Para a psicologia dos Esquemas mentais nas apreciações de Young, corrente teórica com a qual me formei, oferece profundo entendimento a respeito destes modelos de funcionamento mental. Inicialmente explicar que por Esquemas compreendemos a busca por respostas, que tragam coerência de forma a serem entendidas cognitivamente e aceitas, como padrões interpretativos capazes de
explicar as experiências de vida. Isto tudo, se refere a crença, que individualmente cada um criou e que formou sua compreensão de mundo e de si mesma. O que quero dizer é que nestes tempos de incertezas, nossos esquemas disfuncionais, são capazes de assumir formas inimagináveis e doentes, transformando um ambiente propício a ansiedade, um cavalo de batalha. O problema está no ambiente? Ok ….pode estar, mas está em nós também, na forma como vemos e atuamos no mundo. Muitas pessoas fragilizadas psiquicamente, aumentarão ainda mais seus campos de vulnerabilidades e não serão capazes de assumir, de forma competente e independente, as responsabilidades do cotidiano, com medos, visíveis, invisíveis, reais ou imaginários. Certamente será um tempo fértil para pessoa com diagnóstico de esquema de vulnerabilidade. Contudo, com um agravante, sem ter em quem apoiar, pois que a época clama por individualidade nociva. Lembrando que estes esquemas mentais desadaptativos, não realizam discriminações finas, tudo vira uma coisa só.

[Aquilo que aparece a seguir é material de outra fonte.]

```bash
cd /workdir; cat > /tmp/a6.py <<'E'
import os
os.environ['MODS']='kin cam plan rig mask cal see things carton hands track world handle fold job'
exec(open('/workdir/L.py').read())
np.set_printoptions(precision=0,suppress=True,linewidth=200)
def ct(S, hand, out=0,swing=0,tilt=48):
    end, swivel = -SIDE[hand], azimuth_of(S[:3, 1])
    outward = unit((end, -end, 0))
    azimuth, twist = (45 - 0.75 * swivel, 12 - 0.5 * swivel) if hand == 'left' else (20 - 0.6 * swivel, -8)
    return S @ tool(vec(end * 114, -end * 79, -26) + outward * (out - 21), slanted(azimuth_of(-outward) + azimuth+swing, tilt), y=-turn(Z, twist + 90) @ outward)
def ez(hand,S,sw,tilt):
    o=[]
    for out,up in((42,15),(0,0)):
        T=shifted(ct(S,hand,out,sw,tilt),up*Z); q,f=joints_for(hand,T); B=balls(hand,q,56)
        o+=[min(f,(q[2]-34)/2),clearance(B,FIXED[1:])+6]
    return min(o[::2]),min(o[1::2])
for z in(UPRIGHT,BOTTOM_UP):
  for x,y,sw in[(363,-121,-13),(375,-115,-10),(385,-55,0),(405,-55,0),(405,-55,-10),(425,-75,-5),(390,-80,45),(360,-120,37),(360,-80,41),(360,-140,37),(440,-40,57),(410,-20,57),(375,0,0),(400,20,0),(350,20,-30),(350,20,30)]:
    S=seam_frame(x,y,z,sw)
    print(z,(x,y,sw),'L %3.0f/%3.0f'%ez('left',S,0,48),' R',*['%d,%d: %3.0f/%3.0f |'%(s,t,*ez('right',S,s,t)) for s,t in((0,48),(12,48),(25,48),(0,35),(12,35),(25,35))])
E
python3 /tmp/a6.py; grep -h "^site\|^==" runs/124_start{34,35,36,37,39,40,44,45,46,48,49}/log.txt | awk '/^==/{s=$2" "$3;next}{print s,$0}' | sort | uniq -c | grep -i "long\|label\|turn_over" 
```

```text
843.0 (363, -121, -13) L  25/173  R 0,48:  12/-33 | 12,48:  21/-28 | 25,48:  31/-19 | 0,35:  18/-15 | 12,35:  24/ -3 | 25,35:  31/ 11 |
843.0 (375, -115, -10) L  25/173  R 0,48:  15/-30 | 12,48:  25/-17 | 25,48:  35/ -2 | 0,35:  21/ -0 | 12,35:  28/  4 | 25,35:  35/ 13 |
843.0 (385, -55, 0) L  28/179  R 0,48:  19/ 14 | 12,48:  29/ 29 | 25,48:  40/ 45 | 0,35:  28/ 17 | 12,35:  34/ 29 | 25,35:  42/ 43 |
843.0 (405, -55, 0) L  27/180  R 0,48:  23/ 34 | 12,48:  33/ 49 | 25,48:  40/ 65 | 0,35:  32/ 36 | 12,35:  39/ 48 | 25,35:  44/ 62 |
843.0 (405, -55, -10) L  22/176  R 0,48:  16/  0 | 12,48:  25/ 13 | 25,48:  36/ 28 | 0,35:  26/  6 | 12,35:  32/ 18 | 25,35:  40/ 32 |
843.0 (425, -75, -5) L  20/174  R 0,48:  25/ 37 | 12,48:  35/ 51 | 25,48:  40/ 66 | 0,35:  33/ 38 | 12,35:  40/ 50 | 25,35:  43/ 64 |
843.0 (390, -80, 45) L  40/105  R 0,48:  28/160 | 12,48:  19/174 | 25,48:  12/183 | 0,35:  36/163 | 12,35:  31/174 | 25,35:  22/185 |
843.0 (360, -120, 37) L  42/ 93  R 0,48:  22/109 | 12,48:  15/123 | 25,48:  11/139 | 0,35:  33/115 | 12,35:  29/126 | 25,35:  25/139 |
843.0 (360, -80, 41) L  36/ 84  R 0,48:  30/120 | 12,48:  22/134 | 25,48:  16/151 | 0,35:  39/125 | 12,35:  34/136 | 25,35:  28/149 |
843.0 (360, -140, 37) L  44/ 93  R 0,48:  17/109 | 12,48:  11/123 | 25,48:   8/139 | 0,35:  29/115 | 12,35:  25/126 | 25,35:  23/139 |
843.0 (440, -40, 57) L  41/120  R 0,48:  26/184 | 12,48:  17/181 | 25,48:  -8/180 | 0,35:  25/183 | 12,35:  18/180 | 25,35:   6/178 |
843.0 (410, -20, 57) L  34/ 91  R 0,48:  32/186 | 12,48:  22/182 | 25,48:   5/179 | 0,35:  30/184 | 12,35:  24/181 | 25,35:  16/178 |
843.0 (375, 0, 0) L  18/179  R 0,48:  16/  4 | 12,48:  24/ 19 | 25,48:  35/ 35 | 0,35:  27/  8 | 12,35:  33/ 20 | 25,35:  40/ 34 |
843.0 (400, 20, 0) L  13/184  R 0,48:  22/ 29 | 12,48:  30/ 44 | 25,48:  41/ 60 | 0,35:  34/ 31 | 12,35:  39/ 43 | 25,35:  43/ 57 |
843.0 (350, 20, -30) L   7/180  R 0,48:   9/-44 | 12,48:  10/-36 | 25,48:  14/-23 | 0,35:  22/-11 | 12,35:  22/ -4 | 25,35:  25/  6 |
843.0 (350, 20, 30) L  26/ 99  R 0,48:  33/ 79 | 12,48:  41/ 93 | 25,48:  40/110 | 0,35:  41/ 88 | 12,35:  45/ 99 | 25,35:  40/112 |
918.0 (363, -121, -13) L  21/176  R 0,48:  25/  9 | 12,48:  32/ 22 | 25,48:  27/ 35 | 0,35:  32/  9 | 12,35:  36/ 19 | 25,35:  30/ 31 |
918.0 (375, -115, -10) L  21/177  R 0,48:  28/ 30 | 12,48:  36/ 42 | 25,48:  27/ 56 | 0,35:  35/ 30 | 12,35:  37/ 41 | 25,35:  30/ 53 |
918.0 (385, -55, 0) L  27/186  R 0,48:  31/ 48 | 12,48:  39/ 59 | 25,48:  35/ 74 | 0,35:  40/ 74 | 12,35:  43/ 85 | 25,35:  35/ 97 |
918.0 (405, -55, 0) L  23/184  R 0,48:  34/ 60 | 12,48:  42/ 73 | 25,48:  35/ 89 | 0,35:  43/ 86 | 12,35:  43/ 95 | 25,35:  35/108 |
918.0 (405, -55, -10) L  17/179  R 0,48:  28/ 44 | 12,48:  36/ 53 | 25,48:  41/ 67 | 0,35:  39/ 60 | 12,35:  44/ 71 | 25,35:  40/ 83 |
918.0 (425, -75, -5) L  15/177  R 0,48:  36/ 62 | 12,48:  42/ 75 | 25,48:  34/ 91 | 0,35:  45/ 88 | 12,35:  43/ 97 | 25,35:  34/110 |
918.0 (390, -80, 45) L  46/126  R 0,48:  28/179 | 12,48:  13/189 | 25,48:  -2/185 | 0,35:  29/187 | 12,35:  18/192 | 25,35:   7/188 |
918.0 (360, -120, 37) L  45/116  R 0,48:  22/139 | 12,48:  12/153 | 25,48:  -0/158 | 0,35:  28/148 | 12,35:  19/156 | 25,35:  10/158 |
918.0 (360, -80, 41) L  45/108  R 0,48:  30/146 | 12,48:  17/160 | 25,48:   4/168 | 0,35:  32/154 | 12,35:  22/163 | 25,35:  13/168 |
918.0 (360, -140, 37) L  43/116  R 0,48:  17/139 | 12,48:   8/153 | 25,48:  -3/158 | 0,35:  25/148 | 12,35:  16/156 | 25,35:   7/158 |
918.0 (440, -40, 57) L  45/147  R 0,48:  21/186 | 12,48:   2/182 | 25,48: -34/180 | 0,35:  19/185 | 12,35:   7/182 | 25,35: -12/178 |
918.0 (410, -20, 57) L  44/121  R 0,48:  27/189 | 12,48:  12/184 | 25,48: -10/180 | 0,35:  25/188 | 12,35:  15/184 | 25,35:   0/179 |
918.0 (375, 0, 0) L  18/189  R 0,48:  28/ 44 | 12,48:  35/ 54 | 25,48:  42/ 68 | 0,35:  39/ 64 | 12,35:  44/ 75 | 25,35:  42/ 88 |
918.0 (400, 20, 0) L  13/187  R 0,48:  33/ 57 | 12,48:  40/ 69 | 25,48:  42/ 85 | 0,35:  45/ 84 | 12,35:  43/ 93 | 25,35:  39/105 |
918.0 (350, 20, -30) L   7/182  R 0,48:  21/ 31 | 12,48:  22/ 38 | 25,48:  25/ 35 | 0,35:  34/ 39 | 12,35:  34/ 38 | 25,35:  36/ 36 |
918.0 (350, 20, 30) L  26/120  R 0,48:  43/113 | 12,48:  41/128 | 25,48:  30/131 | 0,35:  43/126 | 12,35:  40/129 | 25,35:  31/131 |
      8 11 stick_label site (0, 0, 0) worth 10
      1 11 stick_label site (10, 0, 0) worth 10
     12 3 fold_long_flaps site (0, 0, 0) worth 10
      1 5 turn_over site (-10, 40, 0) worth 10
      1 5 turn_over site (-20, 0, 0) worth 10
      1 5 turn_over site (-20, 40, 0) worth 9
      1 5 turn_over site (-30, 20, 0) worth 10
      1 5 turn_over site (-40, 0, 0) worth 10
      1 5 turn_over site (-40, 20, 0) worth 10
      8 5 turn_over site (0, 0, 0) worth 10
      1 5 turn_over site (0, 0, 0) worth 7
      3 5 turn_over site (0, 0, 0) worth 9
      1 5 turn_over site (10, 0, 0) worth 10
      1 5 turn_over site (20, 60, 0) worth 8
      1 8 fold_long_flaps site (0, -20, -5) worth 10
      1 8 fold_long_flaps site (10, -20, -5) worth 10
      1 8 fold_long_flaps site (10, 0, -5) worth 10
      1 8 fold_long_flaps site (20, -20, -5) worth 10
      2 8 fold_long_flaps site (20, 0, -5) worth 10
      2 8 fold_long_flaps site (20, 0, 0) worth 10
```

Nosso tempo está rodeados pela incerteza, tudo muda e muda rapidamente num cenário impreciso, em contínua construção, para o bem ou para o mal. Muitos são os dilemas acerca da condição humana; que lugar ocupamos, quem somos, para onde vamos. Zygmunt Bauman visita ideias interessantíssimas sobre a constituição e a desconstituição da individualidade nestes tempos modernos. Seja por meio da linguagem, da necessidade de autorrepresentação, e dos esforços por autorrealização, com reflexo direto na interação com outros.
Fazendo deste limão, uma limonada.
É fato que aumentou o interesse da humanidade por tratamentos capazes de contribuir efetivamente para a superação dos transtornos de personalidade e dos comportamentos dependentes. Temos leituras de diversas áreas do conhecimento, alguns com estímulos sérios e pesquisas eficientes para a construção de uma visão mais significativa. A contribuição da psicoterapia tem sido inquestionável.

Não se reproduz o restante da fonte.